Views expressed in opinion columns are the author's own.

Chelsea Manning's campaign announcement ad shows America on the brink of ruin. The video cuts from protesters clashing with police to white supremacists brandishing their infamous TIKI torches. It's the real-life apocalypse that rightfully keeps leftists up at night. The footage is littered with chromatic aberration and static effects, giving it a sinister feel. Manning dramatically declares, "We live in trying times… times of fear… of suppression… of hate." The whole production sits precariously on the edge of chilling efficacy and overblown theatrics. The only thing that keeps the ad from collapsing under the weight of its own self-serious doomsaying is the terror of the opening images.

Another well-known politician uses similar rhetoric: the president. Manning's stance on issues is wholly opposed to Donald Trump's, and that's unquestionably for the best. She's taking a radical approach to upholding civil liberties, while he does the exact opposite. But their campaign strategies share a populist attitude. I have to imagine that, for whatever reason, the image of a crowd of refugees is almost as bone-chilling to Trump supporters as footage of white supremacists rallying in public is to me.

With Trumpism infecting the Republican Party, it's worth questioning whether Manning could start an opposing movement among the Democrats. But first, she has to win. I think she stands the best chance of a primary victory if she follows three simple steps from Trump's playbook:

Step One: Put populism above practicality.

Manning has already started to outline her unique brand of left-wing populism. She rejects raising millions of dollars in campaign funding and supports free college tuition and healthcare, as well as a universal basic income. She proposes cutting military funding to pay for at least some of these programs. Someone more cynical than I might suggest it's the progressive version of building a wall and having Mexico pay for it. But that bold optimism is part of the populist appeal. Manning should continue to focus on the ideals behind her policies rather than their implementation if she wants to invigorate the leftist vote.

Step Two: Blame the elites.

Manning has already pulled this trick off brilliantly in her campaign announcement ad. She opposes a sinister, faceless "them" — referring nebulously to political elites. "They" can't be trusted because "they" don't understand "us." Trump supporters call this sentiment "draining the swamp." If Manning can convince voters that her opponents are out-of-touch elites, she might also convince them that a new wave of left-wing leadership is the solution.

Step Three: Above all else, never apologize.

Apologies are for losers. Trump infamously noted that he would "apologize sometime in the hopefully distant future if I'm ever wrong." Of course, Trump's refusal to admit wrongdoing is partially an extension of his toxic embodiment of white, male privilege. However, it also helps him back up otherwise comically impractical policies with an air of confidence. That's the kind of bravado Manning will need if she wants to convince Marylanders to join her revolution.
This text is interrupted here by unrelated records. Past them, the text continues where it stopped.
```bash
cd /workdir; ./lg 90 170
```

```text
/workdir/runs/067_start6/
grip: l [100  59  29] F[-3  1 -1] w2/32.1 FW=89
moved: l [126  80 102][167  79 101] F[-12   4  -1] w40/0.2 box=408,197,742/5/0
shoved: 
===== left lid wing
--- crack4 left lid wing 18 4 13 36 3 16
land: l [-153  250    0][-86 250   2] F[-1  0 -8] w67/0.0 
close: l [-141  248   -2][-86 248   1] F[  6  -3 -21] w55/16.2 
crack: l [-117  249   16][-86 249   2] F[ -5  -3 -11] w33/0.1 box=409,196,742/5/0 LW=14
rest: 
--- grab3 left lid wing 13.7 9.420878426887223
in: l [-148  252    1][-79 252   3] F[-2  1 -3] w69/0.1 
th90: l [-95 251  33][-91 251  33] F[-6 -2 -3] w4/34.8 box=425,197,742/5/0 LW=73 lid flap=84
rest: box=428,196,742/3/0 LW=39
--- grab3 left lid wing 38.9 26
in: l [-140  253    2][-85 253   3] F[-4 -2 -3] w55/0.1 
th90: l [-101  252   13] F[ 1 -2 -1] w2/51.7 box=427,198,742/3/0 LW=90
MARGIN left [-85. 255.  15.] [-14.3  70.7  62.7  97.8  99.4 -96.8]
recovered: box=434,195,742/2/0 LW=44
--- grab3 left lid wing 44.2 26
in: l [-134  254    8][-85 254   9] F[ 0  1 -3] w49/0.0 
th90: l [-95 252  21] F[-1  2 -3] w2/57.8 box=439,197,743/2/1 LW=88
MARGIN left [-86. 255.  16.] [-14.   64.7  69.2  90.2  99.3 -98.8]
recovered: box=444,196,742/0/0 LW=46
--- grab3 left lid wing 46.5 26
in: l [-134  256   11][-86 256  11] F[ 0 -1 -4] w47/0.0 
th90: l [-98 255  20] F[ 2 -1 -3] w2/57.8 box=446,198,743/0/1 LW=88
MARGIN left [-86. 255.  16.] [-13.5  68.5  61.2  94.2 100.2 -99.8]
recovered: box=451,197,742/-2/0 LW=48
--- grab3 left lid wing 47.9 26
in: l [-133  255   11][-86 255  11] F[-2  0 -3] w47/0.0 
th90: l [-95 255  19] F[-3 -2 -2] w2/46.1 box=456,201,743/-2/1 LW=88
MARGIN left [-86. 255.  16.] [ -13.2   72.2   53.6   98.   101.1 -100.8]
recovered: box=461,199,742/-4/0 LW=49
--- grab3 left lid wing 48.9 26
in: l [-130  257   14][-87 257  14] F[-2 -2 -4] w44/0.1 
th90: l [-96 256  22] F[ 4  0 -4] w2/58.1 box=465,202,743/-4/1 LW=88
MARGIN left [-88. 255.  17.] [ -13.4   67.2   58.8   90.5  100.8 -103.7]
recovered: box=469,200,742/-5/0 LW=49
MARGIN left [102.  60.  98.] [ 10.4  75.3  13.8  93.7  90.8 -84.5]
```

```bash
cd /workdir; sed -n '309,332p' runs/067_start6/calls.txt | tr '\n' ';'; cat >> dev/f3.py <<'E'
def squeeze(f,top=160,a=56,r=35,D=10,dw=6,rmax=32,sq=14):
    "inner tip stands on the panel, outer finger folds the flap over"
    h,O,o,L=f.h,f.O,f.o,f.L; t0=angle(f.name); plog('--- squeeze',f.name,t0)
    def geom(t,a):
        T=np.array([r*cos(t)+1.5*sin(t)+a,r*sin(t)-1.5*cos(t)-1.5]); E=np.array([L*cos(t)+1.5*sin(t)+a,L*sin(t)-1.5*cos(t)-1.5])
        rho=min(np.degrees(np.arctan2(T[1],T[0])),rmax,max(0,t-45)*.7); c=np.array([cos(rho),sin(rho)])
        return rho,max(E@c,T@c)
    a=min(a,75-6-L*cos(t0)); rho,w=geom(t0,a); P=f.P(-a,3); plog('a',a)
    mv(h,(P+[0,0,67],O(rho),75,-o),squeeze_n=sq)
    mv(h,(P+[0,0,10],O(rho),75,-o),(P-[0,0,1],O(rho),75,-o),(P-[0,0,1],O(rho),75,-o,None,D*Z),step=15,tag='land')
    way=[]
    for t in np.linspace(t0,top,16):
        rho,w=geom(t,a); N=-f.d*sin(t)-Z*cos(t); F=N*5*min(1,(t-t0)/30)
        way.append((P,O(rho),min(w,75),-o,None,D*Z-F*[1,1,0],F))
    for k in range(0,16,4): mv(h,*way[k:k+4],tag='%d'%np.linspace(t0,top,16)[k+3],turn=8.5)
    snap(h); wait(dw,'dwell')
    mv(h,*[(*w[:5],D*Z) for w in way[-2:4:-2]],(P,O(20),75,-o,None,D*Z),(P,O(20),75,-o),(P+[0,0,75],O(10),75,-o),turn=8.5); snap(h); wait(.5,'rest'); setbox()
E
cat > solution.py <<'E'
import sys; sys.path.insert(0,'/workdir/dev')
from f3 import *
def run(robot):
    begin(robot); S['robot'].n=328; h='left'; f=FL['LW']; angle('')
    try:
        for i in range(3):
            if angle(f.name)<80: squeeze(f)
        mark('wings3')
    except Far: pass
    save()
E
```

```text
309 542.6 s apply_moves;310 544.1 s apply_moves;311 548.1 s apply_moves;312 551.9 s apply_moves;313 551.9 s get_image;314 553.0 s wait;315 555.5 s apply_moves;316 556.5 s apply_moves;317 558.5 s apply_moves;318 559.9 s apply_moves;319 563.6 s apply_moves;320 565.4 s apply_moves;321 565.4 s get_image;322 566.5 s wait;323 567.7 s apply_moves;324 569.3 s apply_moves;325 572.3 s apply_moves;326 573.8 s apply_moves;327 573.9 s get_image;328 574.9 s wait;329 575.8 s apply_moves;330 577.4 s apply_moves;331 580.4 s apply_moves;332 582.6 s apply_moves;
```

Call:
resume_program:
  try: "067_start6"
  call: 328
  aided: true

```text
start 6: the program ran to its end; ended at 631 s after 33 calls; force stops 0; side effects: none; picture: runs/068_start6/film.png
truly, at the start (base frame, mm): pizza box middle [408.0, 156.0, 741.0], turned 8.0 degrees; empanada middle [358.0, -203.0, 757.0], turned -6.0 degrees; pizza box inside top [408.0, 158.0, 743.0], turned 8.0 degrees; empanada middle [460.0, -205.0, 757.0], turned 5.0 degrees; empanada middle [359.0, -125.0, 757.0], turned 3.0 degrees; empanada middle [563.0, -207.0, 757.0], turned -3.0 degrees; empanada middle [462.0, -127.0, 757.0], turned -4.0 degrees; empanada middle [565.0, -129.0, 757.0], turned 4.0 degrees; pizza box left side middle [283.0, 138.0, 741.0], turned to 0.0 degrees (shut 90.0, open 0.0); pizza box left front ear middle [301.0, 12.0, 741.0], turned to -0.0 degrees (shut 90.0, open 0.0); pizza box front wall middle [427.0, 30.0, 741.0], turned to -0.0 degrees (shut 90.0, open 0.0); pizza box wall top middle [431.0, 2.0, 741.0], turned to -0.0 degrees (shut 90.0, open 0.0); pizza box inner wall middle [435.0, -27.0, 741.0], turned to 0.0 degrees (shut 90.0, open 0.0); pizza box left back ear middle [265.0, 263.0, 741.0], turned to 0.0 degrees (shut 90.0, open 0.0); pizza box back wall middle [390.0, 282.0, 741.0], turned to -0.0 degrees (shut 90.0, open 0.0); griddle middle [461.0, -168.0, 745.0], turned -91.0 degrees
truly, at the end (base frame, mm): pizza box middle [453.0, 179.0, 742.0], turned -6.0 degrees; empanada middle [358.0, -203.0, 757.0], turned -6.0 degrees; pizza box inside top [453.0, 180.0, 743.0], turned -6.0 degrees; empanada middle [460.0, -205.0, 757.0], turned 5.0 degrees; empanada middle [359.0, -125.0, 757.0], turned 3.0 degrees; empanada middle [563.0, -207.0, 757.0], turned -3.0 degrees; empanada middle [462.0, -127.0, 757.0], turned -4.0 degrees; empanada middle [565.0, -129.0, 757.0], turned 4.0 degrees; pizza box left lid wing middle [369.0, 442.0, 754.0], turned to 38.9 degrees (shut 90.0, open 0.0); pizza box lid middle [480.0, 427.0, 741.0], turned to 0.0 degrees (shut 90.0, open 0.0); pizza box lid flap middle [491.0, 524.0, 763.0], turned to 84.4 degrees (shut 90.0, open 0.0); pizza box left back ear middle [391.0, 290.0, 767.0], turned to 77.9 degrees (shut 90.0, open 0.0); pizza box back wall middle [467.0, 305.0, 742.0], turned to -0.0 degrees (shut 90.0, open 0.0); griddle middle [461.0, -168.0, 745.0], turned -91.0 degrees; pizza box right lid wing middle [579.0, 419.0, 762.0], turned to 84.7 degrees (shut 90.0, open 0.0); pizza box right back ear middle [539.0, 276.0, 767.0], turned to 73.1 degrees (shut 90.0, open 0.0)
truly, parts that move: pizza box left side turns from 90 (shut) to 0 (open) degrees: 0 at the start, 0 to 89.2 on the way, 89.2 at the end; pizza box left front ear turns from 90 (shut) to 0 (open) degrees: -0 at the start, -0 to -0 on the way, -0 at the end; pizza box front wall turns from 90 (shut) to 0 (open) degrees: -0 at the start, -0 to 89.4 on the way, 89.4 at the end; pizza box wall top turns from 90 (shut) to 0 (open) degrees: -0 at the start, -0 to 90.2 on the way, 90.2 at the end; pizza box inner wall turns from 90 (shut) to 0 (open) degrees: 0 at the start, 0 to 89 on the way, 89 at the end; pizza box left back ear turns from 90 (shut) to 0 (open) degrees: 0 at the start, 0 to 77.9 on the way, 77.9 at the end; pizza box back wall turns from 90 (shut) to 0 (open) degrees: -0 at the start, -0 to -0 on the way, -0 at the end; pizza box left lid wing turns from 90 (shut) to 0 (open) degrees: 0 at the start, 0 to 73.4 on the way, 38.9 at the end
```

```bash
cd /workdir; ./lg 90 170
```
If Manning follows these steps, she may stand a chance of defeating incumbent Sen. Ben Cardin. By tapping into the populist currents that put Trump in office, she could invigorate the Democratic party and progressives alike. Her rhetoric may seem impractical, but it could push political discussion back to the left. For better or worse, Trumpian politics are here to stay. Chelsea Manning could use them for good.